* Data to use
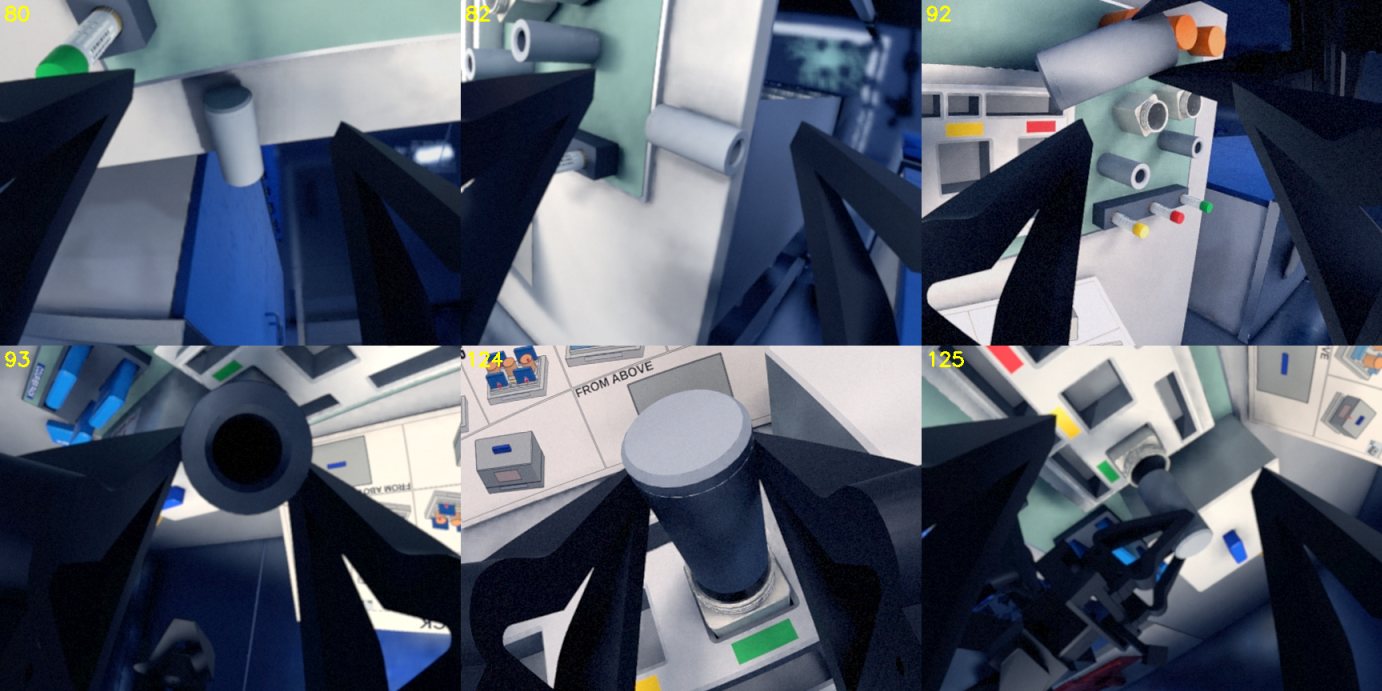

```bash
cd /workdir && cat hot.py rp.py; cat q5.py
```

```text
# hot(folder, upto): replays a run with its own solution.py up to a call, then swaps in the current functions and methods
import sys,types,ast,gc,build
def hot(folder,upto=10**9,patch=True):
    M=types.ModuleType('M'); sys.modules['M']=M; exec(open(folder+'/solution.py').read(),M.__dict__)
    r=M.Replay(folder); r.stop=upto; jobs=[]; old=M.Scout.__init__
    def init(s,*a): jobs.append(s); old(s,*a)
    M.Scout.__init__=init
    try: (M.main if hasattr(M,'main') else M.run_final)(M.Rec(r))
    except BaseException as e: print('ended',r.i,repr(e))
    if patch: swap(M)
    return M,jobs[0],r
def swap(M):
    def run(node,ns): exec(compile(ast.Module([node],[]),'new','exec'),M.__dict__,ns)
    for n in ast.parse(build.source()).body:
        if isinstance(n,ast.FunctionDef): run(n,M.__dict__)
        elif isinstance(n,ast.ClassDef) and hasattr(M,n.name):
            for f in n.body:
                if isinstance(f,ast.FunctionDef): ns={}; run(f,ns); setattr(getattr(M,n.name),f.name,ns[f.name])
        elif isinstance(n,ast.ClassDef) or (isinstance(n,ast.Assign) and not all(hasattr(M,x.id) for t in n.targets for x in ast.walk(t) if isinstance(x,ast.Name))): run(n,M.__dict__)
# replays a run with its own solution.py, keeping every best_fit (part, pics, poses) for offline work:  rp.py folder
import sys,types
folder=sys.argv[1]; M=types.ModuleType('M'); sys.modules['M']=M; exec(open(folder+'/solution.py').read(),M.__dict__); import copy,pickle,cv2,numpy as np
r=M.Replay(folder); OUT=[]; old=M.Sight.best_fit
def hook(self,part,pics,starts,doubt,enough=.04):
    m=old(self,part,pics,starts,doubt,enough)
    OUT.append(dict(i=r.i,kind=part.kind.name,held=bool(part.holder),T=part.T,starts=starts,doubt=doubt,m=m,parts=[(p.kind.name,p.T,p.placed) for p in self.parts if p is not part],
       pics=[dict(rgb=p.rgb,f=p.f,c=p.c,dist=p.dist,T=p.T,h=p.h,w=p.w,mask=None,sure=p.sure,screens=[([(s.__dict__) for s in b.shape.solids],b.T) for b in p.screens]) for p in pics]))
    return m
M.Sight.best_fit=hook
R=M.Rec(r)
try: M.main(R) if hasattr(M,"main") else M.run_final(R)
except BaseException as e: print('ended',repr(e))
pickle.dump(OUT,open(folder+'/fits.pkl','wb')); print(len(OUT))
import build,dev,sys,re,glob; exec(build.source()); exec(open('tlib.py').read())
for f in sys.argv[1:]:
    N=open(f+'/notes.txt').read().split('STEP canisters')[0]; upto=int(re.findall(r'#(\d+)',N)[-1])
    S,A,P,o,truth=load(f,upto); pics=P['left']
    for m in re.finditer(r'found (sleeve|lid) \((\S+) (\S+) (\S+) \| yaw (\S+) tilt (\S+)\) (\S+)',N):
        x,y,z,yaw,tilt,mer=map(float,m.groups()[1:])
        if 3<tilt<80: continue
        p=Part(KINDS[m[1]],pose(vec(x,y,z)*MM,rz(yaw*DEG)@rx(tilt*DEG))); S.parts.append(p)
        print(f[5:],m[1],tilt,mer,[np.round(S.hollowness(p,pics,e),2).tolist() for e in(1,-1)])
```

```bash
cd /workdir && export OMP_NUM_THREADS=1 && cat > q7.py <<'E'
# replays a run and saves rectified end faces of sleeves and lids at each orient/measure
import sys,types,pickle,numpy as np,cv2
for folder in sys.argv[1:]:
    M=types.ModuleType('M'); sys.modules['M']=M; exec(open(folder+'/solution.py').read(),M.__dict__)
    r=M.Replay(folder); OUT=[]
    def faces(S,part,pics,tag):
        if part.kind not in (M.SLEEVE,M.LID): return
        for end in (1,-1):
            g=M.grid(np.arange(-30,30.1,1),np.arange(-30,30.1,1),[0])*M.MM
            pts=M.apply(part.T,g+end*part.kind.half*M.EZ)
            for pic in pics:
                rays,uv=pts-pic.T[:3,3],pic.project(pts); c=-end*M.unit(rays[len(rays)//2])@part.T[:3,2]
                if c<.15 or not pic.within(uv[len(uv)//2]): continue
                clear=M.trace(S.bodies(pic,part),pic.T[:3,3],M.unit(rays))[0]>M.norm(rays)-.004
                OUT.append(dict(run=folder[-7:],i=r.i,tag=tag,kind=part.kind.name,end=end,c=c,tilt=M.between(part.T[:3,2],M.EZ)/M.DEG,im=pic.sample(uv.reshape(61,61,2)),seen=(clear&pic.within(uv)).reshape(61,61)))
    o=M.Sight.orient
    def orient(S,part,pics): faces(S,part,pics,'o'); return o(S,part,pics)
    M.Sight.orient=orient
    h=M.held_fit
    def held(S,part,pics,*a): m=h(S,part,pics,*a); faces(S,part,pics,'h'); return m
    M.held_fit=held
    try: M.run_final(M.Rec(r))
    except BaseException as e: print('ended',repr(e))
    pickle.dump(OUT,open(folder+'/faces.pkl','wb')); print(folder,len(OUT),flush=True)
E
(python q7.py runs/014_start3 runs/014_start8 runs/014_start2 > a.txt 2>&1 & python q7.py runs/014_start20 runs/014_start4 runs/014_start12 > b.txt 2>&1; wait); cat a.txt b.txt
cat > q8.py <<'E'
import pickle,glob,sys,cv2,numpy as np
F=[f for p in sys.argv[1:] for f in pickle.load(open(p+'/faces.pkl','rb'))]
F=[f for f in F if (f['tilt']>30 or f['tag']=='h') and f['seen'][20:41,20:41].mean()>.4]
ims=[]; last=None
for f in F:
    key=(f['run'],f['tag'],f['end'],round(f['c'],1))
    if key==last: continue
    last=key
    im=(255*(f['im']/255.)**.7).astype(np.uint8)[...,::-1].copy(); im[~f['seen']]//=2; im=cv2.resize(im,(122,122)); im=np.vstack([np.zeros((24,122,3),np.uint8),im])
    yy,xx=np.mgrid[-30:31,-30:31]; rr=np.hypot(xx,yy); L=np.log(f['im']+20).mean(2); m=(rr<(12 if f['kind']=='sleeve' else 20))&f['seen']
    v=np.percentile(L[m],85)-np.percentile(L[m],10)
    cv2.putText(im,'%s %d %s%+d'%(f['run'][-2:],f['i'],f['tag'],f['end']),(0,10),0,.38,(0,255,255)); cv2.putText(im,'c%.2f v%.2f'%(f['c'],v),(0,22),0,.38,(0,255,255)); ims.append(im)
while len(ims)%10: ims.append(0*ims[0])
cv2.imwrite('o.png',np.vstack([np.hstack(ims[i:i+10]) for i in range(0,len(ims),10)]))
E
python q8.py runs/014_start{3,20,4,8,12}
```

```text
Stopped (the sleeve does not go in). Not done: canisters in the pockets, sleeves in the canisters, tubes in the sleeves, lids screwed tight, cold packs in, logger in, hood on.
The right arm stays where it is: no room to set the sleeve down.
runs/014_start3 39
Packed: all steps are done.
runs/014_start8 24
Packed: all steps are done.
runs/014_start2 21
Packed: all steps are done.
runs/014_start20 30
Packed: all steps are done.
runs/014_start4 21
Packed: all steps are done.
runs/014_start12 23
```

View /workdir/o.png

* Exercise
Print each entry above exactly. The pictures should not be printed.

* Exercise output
```bash
cd /workdir && cat hot.py rp.py; cat q5.py
```

```text
# hot(folder, upto): replays a run with its own solution.py up to a call, then swaps in the current functions and methods
import sys,types,ast,gc,build
def hot(folder,upto=10**9,patch=True):
    M=types.ModuleType('M'); sys.modules['M']=M; exec(open(folder+'/solution.py').read(),M.__dict__)
    r=M.Replay(folder); r.stop=upto; jobs=[]; old=M.Scout.__init__
    def init(s,*a): jobs.append(s); old(s,*a)
    M.Scout.__init__=init
    try: (M.main if hasattr(M,'main') else M.run_final)(M.Rec(r))
    except BaseException as e: print('ended',r.i,repr(e))
    if patch: swap(M)
    return M,jobs[0],r
def swap(M):
    def run(node,ns): exec(compile(ast.Module([node],[]),'new','exec'),M.__dict__,ns)
    for n in ast.parse(build.source()).body:
        if isinstance(n,ast.FunctionDef): run(n,M.__dict__)
        elif isinstance(n,ast.ClassDef) and hasattr(M,n.name):
            for f in n.body:
                if isinstance(f,ast.FunctionDef): ns={}; run(f,ns); setattr(getattr(M,n.name),f.name,ns[f.name])
        elif isinstance(n,ast.ClassDef) or (isinstance(n,ast.Assign) and not all(hasattr(M,x.id) for t in n.targets for x in ast.walk(t) if isinstance(x,ast.Name))): run(n,M.__dict__)
# replays a run with its own solution.py, keeping every best_fit (part, pics, poses) for offline work:  rp.py folder
import sys,types
folder=sys.argv[1]; M=types.ModuleType('M'); sys.modules['M']=M; exec(open(folder+'/solution.py').read(),M.__dict__); import copy,pickle,cv2,numpy as np
r=M.Replay(folder); OUT=[]; old=M.Sight.best_fit
def hook(self,part,pics,starts,doubt,enough=.04):
    m=old(self,part,pics,starts,doubt,enough)
    OUT.append(dict(i=r.i,kind=part.kind.name,held=bool(part.holder),T=part.T,starts=starts,doubt=doubt,m=m,parts=[(p.kind.name,p.T,p.placed) for p in self.parts if p is not part],
       pics=[dict(rgb=p.rgb,f=p.f,c=p.c,dist=p.dist,T=p.T,h=p.h,w=p.w,mask=None,sure=p.sure,screens=[([(s.__dict__) for s in b.shape.solids],b.T) for b in p.screens]) for p in pics]))
    return m
M.Sight.best_fit=hook
R=M.Rec(r)
try: M.main(R) if hasattr(M,"main") else M.run_final(R)
except BaseException as e: print('ended',repr(e))
pickle.dump(OUT,open(folder+'/fits.pkl','wb')); print(len(OUT))
import build,dev,sys,re,glob; exec(build.source()); exec(open('tlib.py').read())
for f in sys.argv[1:]:
    N=open(f+'/notes.txt').read().split('STEP canisters')[0]; upto=int(re.findall(r'#(\d+)',N)[-1])
    S,A,P,o,truth=load(f,upto); pics=P['left']
    for m in re.finditer(r'found (sleeve|lid) \((\S+) (\S+) (\S+) \| yaw (\S+) tilt (\S+)\) (\S+)',N):
        x,y,z,yaw,tilt,mer=map(float,m.groups()[1:])
        if 3<tilt<80: continue
        p=Part(KINDS[m[1]],pose(vec(x,y,z)*MM,rz(yaw*DEG)@rx(tilt*DEG))); S.parts.append(p)
        print(f[5:],m[1],tilt,mer,[np.round(S.hollowness(p,pics,e),2).tolist() for e in(1,-1)])
```

```bash
cd /workdir && export OMP_NUM_THREADS=1 && cat > q7.py <<'E'
# replays a run and saves rectified end faces of sleeves and lids at each orient/measure
import sys,types,pickle,numpy as np,cv2
for folder in sys.argv[1:]:
    M=types.ModuleType('M'); sys.modules['M']=M; exec(open(folder+'/solution.py').read(),M.__dict__)
    r=M.Replay(folder); OUT=[]
    def faces(S,part,pics,tag):
        if part.kind not in (M.SLEEVE,M.LID): return
        for end in (1,-1):
            g=M.grid(np.arange(-30,30.1,1),np.arange(-30,30.1,1),[0])*M.MM
            pts=M.apply(part.T,g+end*part.kind.half*M.EZ)
            for pic in pics:
                rays,uv=pts-pic.T[:3,3],pic.project(pts); c=-end*M.unit(rays[len(rays)//2])@part.T[:3,2]
                if c<.15 or not pic.within(uv[len(uv)//2]): continue
                clear=M.trace(S.bodies(pic,part),pic.T[:3,3],M.unit(rays))[0]>M.norm(rays)-.004
                OUT.append(dict(run=folder[-7:],i=r.i,tag=tag,kind=part.kind.name,end=end,c=c,tilt=M.between(part.T[:3,2],M.EZ)/M.DEG,im=pic.sample(uv.reshape(61,61,2)),seen=(clear&pic.within(uv)).reshape(61,61)))
    o=M.Sight.orient
    def orient(S,part,pics): faces(S,part,pics,'o'); return o(S,part,pics)
    M.Sight.orient=orient
    h=M.held_fit
    def held(S,part,pics,*a): m=h(S,part,pics,*a); faces(S,part,pics,'h'); return m
    M.held_fit=held
    try: M.run_final(M.Rec(r))
    except BaseException as e: print('ended',repr(e))
    pickle.dump(OUT,open(folder+'/faces.pkl','wb')); print(folder,len(OUT),flush=True)
E
(python q7.py runs/014_start3 runs/014_start8 runs/014_start2 > a.txt 2>&1 & python q7.py runs/014_start20 runs/014_start4 runs/014_start12 > b.txt 2>&1; wait); cat a.txt b.txt
cat > q8.py <<'E'
import pickle,glob,sys,cv2,numpy as np
F=[f for p in sys.argv[1:] for f in pickle.load(open(p+'/faces.pkl','rb'))]
F=[f for f in F if (f['tilt']>30 or f['tag']=='h') and f['seen'][20:41,20:41].mean()>.4]
ims=[]; last=None
for f in F:
    key=(f['run'],f['tag'],f['end'],round(f['c'],1))
    if key==last: continue
    last=key
    im=(255*(f['im']/255.)**.7).astype(np.uint8)[...,::-1].copy(); im[~f['seen']]//=2; im=cv2.resize(im,(122,122)); im=np.vstack([np.zeros((24,122,3),np.uint8),im])
    yy,xx=np.mgrid[-30:31,-30:31]; rr=np.hypot(xx,yy); L=np.log(f['im']+20).mean(2); m=(rr<(12 if f['kind']=='sleeve' else 20))&f['seen']
    v=np.percentile(L[m],85)-np.percentile(L[m],10)
    cv2.putText(im,'%s %d %s%+d'%(f['run'][-2:],f['i'],f['tag'],f['end']),(0,10),0,.38,(0,255,255)); cv2.putText(im,'c%.2f v%.2f'%(f['c'],v),(0,22),0,.38,(0,255,255)); ims.append(im)
while len(ims)%10: ims.append(0*ims[0])
cv2.imwrite('o.png',np.vstack([np.hstack(ims[i:i+10]) for i in range(0,len(ims),10)]))
E
python q8.py runs/014_start{3,20,4,8,12}
```

```text
Stopped (the sleeve does not go in). Not done: canisters in the pockets, sleeves in the canisters, tubes in the sleeves, lids screwed tight, cold packs in, logger in, hood on.
The right arm stays where it is: no room to set the sleeve down.
runs/014_start3 39
Packed: all steps are done.
runs/014_start8 24
Packed: all steps are done.
runs/014_start2 21
Packed: all steps are done.
runs/014_start20 30
Packed: all steps are done.
runs/014_start4 21
Packed: all steps are done.
runs/014_start12 23
```

View /workdir/o.png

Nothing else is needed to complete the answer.